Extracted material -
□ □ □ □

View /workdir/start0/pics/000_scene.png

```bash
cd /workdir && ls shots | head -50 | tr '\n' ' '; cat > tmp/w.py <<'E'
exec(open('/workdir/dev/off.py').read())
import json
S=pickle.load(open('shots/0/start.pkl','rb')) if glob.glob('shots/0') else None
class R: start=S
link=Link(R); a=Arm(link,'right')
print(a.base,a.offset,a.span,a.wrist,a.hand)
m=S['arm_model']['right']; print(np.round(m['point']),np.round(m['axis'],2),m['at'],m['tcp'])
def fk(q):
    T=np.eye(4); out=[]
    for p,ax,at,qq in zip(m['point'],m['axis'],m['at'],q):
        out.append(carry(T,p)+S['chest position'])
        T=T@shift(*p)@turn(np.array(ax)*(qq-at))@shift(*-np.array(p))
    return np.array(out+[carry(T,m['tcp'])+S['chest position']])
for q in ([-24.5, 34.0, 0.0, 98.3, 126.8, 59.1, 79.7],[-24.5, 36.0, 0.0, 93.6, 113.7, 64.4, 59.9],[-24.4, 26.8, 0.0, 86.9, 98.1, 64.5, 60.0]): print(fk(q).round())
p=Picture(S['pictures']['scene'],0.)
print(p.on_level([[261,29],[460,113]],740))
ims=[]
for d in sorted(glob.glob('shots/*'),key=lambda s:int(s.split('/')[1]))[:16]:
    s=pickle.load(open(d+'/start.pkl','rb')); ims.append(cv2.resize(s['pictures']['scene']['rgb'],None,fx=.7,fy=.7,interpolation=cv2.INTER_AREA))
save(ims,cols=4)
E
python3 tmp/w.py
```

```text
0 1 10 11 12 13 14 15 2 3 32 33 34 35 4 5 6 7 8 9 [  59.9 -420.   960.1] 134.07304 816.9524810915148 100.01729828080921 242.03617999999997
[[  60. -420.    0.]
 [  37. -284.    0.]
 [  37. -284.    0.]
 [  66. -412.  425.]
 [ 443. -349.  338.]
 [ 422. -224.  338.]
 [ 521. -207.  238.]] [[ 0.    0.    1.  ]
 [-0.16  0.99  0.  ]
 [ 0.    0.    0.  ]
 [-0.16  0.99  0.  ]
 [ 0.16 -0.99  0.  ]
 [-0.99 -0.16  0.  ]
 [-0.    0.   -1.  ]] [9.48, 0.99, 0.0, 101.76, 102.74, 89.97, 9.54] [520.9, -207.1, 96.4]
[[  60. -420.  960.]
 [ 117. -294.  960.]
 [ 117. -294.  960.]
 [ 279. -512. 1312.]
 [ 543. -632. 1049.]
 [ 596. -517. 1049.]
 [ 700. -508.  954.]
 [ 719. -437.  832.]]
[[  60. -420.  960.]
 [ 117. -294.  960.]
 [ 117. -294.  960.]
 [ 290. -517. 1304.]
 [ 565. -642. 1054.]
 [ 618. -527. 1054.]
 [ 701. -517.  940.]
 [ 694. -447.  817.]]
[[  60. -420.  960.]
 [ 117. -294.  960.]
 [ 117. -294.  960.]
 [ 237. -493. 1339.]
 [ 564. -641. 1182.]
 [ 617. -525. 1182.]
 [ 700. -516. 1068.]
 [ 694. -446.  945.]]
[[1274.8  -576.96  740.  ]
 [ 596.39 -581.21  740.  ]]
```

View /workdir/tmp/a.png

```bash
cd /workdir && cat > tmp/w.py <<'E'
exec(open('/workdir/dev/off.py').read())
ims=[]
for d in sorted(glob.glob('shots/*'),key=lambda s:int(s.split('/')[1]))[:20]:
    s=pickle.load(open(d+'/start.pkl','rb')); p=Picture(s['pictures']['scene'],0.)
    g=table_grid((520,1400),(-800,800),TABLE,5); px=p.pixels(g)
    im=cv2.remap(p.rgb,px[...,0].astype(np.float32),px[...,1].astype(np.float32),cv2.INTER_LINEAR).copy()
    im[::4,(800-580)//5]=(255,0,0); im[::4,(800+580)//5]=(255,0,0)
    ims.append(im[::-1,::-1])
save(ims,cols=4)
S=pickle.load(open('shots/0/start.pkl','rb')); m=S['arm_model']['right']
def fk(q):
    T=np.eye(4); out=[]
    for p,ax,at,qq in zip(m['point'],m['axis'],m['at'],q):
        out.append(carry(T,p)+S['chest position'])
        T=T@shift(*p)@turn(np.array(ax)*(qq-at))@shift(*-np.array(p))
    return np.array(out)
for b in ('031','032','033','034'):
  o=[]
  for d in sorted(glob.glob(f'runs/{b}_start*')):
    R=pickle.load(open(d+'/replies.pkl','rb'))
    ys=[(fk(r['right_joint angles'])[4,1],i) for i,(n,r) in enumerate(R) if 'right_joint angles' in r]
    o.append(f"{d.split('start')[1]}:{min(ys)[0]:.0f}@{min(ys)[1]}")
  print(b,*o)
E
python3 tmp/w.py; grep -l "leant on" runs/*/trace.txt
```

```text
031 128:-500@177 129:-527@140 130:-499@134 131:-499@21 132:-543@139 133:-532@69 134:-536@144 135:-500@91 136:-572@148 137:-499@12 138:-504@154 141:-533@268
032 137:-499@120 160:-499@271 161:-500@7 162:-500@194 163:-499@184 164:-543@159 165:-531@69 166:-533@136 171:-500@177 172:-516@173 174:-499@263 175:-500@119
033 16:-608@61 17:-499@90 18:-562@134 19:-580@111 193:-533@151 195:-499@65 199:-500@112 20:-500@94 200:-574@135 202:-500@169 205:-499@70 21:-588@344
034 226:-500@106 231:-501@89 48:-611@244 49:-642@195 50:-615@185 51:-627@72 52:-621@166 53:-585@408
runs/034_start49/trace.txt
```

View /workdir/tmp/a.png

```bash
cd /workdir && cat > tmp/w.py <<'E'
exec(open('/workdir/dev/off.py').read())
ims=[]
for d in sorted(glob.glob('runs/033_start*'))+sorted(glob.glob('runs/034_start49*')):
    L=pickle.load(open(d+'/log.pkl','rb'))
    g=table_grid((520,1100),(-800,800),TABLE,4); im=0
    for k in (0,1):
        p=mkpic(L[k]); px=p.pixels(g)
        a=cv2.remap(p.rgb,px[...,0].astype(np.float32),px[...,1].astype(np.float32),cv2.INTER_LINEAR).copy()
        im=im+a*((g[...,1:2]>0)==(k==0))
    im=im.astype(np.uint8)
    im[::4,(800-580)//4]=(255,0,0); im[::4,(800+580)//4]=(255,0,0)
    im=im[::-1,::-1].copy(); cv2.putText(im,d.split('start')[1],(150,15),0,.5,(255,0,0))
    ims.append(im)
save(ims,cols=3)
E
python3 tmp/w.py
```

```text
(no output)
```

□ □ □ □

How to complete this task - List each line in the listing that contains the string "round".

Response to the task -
m=S['arm_model']['right']; print(np.round(m['point']),np.round(m['axis'],2),m['at'],m['tcp'])
for q in ([-24.5, 34.0, 0.0, 98.3, 126.8, 59.1, 79.7],[-24.5, 36.0, 0.0, 93.6, 113.7, 64.4, 59.9],[-24.4, 26.8, 0.0, 86.9, 98.1, 64.5, 60.0]): print(fk(q).round())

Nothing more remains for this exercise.